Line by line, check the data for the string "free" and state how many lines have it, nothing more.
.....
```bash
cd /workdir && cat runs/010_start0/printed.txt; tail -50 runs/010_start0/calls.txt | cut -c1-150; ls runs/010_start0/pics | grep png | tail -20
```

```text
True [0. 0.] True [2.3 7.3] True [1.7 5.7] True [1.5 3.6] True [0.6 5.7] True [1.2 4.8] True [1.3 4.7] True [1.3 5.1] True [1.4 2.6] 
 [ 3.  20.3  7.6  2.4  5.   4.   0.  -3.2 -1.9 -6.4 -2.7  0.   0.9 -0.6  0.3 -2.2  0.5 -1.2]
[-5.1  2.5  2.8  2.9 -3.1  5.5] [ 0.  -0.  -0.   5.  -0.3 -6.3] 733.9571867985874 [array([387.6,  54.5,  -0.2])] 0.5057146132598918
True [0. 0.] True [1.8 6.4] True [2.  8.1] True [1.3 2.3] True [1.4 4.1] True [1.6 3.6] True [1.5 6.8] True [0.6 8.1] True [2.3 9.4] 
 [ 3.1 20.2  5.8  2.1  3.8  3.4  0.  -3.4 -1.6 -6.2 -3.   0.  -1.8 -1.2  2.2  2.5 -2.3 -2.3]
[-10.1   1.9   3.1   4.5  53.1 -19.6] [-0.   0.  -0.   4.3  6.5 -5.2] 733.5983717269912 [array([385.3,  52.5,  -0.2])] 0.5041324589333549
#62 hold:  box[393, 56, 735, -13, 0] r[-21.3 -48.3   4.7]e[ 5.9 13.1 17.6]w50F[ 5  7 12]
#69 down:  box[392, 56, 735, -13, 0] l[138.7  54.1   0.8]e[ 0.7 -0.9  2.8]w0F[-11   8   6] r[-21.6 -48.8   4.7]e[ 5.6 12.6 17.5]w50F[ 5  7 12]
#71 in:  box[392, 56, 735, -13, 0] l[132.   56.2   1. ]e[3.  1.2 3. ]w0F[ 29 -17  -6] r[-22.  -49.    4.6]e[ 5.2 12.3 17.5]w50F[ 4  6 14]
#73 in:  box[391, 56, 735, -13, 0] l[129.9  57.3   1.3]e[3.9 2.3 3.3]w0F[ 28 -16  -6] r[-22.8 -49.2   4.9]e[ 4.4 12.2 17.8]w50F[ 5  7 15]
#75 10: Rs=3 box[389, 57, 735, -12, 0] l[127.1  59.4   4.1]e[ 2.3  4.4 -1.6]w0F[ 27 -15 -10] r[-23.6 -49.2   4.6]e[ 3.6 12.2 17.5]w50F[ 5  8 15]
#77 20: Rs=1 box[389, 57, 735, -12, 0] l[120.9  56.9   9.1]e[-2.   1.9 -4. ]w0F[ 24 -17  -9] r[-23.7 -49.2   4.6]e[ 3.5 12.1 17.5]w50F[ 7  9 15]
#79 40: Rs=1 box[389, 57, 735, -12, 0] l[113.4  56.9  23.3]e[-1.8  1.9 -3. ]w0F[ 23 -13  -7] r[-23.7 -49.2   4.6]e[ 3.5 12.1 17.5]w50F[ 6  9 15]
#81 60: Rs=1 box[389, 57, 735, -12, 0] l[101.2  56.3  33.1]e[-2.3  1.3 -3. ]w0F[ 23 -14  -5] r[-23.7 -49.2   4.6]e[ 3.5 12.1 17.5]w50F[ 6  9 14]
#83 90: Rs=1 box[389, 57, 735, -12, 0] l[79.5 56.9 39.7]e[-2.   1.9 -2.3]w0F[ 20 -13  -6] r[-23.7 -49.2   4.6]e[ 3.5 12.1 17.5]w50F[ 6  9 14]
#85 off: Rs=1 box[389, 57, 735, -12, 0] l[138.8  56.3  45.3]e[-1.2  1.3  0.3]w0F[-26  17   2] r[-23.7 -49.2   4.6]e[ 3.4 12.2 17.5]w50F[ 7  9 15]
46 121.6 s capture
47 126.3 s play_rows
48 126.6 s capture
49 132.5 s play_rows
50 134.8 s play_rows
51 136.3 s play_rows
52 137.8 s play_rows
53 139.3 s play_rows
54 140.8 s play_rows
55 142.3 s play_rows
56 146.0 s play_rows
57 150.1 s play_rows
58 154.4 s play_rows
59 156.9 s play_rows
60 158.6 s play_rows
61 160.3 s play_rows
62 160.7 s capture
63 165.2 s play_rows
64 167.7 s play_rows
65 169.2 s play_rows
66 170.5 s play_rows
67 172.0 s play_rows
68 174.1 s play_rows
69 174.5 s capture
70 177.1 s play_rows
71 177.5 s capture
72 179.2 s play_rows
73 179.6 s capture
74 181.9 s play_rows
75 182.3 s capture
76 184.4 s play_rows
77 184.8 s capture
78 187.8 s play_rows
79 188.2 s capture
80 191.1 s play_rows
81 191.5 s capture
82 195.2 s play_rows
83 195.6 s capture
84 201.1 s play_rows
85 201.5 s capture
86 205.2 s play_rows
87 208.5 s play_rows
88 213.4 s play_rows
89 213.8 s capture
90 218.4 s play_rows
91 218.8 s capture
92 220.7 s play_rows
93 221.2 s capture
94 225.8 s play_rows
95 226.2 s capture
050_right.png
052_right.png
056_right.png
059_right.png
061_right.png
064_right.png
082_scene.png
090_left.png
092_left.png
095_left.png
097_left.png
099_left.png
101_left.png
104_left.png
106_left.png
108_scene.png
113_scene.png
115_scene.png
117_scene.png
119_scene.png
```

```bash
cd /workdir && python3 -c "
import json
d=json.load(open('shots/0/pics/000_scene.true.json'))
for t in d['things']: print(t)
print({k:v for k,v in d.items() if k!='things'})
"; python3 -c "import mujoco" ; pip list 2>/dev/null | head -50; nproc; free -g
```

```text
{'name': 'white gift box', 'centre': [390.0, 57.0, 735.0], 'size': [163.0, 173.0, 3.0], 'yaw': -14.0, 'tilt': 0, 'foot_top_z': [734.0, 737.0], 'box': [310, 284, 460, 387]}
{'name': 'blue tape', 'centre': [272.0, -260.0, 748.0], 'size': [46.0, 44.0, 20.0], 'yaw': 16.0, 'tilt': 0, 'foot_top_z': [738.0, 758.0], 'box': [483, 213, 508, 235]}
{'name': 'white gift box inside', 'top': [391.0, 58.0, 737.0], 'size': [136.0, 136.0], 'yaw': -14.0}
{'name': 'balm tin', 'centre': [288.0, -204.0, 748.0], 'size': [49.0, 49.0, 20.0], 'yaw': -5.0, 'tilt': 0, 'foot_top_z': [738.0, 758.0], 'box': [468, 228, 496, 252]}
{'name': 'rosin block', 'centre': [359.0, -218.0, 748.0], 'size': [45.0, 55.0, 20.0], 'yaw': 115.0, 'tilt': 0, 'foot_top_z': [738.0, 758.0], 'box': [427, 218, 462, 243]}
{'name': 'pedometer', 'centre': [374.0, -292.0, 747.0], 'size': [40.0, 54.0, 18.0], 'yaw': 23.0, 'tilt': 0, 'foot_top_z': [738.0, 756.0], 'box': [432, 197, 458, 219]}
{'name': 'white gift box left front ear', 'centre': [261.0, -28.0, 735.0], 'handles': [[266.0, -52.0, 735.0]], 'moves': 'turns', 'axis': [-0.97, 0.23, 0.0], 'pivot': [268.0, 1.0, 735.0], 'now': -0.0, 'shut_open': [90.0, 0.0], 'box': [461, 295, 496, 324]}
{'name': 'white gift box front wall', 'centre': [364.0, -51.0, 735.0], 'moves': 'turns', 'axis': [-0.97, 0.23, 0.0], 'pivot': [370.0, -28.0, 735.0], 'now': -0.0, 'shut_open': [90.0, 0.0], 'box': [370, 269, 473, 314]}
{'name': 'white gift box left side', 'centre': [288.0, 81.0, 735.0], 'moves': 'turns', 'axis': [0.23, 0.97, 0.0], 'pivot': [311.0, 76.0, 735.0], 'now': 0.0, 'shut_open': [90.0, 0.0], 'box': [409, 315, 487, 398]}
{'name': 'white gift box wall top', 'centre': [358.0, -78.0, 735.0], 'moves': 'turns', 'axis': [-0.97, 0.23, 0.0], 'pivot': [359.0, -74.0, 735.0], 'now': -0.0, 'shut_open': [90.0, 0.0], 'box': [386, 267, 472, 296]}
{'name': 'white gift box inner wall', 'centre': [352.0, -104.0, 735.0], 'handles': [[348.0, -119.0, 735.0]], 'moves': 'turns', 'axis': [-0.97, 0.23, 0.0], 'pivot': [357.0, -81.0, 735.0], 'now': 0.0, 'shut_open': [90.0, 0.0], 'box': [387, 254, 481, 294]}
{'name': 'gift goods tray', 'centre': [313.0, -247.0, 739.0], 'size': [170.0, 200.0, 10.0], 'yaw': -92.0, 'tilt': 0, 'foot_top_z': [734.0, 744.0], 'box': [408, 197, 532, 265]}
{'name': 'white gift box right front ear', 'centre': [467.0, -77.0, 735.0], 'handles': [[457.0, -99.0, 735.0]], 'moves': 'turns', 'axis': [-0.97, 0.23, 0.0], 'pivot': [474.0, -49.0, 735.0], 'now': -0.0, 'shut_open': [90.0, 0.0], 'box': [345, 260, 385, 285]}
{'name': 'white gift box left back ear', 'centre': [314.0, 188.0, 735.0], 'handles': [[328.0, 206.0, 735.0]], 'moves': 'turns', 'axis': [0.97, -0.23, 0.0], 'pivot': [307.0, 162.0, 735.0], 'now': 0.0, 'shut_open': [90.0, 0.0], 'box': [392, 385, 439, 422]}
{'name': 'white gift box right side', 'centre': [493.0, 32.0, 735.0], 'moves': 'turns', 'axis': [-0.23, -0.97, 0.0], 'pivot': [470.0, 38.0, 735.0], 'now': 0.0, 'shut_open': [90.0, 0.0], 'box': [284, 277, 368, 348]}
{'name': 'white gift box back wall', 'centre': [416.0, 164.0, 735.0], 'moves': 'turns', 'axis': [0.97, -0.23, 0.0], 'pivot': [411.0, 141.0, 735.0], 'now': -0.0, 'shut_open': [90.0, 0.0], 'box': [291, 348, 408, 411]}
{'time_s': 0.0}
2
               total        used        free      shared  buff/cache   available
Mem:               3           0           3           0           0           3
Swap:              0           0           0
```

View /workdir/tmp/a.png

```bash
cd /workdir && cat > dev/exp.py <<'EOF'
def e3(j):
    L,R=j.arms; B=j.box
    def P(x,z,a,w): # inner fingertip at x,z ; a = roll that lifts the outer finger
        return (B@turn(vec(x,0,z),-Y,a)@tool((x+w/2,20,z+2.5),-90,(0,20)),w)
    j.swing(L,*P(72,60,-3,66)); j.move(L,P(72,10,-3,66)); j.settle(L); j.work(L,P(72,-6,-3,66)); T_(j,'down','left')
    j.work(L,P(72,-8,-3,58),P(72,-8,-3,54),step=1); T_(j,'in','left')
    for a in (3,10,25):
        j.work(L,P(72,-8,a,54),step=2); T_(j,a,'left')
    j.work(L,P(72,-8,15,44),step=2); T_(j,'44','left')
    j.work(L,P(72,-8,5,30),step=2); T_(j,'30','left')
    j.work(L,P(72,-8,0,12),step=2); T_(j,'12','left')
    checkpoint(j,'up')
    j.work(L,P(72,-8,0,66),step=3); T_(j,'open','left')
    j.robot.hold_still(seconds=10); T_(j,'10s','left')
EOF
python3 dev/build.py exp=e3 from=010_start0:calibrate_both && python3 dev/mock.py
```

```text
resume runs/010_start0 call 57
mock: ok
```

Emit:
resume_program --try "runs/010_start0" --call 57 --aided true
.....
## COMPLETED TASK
2